Review: As a professor myself, I highly recommend this book to anyone who teaches college students. While it doesn't offer easy answers or a fool-proof formula, it poses many helpful questions that have made me reconsider my strategies in front of the classroom- and so far to good effect. The fact that this book is based on real-life research makes it more than just a how-to book. It also makes me think about how completely unprepared my education made me to stand in front of students every day...

Rating: 5 stars
Summary: An Excellent Read for Those Who Value Teaching
Review: Ken Bain has written precisely the sort of book I wish someone had shared with me during my graduate school days.
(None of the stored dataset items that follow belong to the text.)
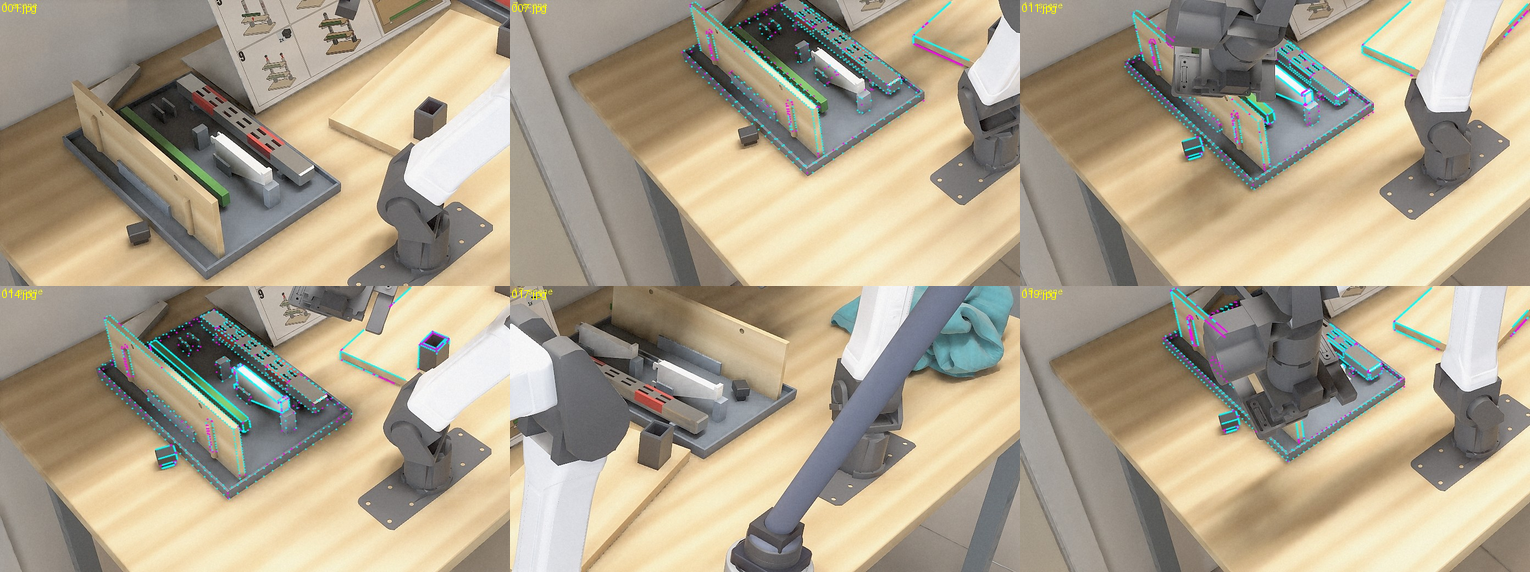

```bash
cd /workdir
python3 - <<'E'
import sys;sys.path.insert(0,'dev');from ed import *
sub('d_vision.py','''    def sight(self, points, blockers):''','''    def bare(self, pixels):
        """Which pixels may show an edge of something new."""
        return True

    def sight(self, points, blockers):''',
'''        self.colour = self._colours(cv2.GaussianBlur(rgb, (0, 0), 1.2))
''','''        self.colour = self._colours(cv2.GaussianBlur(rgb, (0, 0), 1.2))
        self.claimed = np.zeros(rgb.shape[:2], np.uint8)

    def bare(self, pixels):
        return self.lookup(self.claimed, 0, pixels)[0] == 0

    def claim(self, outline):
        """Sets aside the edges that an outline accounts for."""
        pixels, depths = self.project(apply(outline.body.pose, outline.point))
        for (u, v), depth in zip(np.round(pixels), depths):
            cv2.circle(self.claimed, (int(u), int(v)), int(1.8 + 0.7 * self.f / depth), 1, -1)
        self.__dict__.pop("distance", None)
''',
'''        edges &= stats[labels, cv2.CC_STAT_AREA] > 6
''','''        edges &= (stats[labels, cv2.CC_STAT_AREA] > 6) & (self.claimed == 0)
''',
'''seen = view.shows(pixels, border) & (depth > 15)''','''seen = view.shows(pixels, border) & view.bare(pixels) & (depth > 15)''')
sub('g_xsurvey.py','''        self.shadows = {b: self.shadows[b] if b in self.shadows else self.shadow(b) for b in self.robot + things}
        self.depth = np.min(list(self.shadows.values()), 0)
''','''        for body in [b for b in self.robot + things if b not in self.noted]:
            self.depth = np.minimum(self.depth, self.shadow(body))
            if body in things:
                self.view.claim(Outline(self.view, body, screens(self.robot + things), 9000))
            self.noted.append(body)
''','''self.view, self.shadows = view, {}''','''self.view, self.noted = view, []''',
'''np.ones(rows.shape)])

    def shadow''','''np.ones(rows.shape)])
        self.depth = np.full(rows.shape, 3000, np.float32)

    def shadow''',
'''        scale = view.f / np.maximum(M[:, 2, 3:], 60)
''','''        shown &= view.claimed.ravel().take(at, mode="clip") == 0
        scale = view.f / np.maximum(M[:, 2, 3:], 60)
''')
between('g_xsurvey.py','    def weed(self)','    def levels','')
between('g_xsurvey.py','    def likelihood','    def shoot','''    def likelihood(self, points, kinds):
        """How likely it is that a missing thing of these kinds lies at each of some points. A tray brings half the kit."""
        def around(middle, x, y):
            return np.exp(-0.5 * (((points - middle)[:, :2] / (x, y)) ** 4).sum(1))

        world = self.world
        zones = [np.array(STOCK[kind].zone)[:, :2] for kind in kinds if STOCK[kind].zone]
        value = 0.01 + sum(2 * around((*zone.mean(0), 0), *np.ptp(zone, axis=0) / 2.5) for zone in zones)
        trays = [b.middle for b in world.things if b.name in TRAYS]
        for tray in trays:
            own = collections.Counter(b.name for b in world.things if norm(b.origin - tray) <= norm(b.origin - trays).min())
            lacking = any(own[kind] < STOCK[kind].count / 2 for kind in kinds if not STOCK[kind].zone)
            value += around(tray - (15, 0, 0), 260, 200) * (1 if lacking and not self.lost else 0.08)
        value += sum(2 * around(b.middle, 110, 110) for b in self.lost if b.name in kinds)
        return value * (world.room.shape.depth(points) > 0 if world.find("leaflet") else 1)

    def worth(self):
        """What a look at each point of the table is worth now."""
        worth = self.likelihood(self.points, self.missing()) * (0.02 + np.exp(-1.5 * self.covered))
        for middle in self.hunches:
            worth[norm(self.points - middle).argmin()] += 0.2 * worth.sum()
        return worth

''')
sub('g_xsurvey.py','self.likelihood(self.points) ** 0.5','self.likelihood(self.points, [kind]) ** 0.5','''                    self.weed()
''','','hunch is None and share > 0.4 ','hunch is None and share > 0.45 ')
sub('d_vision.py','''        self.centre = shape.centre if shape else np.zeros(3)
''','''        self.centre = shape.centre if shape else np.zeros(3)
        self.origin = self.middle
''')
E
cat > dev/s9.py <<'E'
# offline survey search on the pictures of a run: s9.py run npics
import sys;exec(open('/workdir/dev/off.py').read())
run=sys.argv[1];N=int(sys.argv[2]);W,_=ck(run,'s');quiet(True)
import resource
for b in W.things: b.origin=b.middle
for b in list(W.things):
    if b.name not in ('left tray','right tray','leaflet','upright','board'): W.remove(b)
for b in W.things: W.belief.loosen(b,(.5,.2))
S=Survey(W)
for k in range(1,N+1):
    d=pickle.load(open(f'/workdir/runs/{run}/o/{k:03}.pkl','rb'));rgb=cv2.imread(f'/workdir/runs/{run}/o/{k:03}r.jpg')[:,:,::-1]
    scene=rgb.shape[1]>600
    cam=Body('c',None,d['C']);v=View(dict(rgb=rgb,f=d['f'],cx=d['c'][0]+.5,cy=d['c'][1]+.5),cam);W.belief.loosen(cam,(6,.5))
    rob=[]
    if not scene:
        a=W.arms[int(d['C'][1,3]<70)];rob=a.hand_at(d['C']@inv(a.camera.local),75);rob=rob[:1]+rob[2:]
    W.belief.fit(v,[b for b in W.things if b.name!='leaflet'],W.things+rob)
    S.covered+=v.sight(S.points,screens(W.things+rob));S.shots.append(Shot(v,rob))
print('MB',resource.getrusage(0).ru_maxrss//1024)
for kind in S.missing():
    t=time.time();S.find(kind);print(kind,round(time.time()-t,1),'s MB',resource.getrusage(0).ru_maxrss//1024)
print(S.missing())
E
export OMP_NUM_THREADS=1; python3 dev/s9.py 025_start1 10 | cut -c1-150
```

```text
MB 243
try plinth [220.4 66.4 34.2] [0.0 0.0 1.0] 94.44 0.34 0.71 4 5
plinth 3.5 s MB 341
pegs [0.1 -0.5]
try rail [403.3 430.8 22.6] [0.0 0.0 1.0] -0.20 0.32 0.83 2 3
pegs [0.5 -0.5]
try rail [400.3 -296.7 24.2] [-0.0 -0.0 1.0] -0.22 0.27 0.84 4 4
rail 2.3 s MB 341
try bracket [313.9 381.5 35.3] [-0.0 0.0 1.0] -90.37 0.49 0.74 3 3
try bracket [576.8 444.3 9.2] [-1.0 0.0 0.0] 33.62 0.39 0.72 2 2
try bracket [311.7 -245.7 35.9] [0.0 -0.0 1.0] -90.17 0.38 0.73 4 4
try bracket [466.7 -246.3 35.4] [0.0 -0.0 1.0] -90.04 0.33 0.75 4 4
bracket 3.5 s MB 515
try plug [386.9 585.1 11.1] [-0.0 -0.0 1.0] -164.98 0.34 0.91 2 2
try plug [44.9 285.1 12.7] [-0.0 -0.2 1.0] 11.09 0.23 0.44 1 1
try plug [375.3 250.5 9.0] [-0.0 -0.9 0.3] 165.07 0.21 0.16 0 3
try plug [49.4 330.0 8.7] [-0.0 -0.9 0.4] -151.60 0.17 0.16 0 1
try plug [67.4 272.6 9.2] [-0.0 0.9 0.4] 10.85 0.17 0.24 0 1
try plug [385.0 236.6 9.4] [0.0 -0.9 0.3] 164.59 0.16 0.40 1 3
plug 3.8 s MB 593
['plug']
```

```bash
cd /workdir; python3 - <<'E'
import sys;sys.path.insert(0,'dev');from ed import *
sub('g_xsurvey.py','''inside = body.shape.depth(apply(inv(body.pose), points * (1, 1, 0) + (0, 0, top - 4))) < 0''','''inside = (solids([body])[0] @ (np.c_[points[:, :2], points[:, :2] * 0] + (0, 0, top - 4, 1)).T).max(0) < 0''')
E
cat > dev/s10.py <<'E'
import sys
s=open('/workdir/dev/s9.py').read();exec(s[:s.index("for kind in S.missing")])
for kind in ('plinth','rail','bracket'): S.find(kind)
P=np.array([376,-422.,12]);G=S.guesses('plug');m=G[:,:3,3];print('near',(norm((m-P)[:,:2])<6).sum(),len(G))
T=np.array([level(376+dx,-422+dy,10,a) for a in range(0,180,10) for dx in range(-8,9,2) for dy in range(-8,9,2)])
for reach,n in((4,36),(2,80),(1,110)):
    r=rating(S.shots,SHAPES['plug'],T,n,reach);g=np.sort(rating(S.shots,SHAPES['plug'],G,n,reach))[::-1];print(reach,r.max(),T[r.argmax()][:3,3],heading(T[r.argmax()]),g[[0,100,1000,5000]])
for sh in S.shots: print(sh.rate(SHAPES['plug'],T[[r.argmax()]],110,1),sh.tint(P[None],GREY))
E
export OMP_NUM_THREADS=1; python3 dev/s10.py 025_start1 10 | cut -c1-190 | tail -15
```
Like many of my colleagues, I was left to my own devices inside the college classroom. My solution was to emulate those professors I respected as a student. Other than a few days of preparation in 1990, I never had any sort of systematic training about good classroom performance or how students learn.

Ken Bain, Director for the Center of Teaching Excellence at New York University, has provided a valuable resource for all of us in a similar situation. Perhaps the most striking feature of Bain's book is that it is not a how-to approach. If you are looking for a host of specific techniques to apply, then other teaching resources will better suit your needs. Instead, Bain's book looks at the best college teaching from a more bird's eye view to identify the essential characteristics of our best teachers. Some of the key themes include:

- How the best teachers connect content knowledge with real-world practice so that students exhibit learning (change).

- How the best teachers exhibit some combination of 13 goals or targets for preparing to teach.

- What the best teachers expect of their students.

- How the best teachers draw from seven unifying principles to deliver a course.

- The types of invitations that the best teachers extend to their students when attempting to draw them into a learning community.

- How we can learn more about our teaching, and improve, by pursuing a robost course evaluation system.

These are the key themes. Each is developed with a variety of examples that the author has gathered over the years while working at Vandebilt, Northwestern, and now NYU. The book unquestionably draws from a variety of important research articles, but in no way is this a dry read about pedagogical research. Ken Bain tells a good story in each chapter and uses both his experiential base and the literature to bolster his conclusions. What emerges is a practical, wise, and intelligent discussion of the best college teaching that is written in plain English. I read the book in two evenings quite easily. It is unusual to find such a well-written book containing a wealth of knowledge you can take back to the job.

This book is suitable for anyone teaching at the college level. Regardless of whether you are a graduate student preparing to teach for the first time, an experienced educator at the undergraduate level, or a top-flight researcher delivering graduate seminars, I have no doubt there is something we can all learn from each chapter.

Maybe as my final point I will share that I found the book so useful I purchased a copy for all new faculty arriving at my university this year. I can only hope my colleagues find the book as engaging as I do.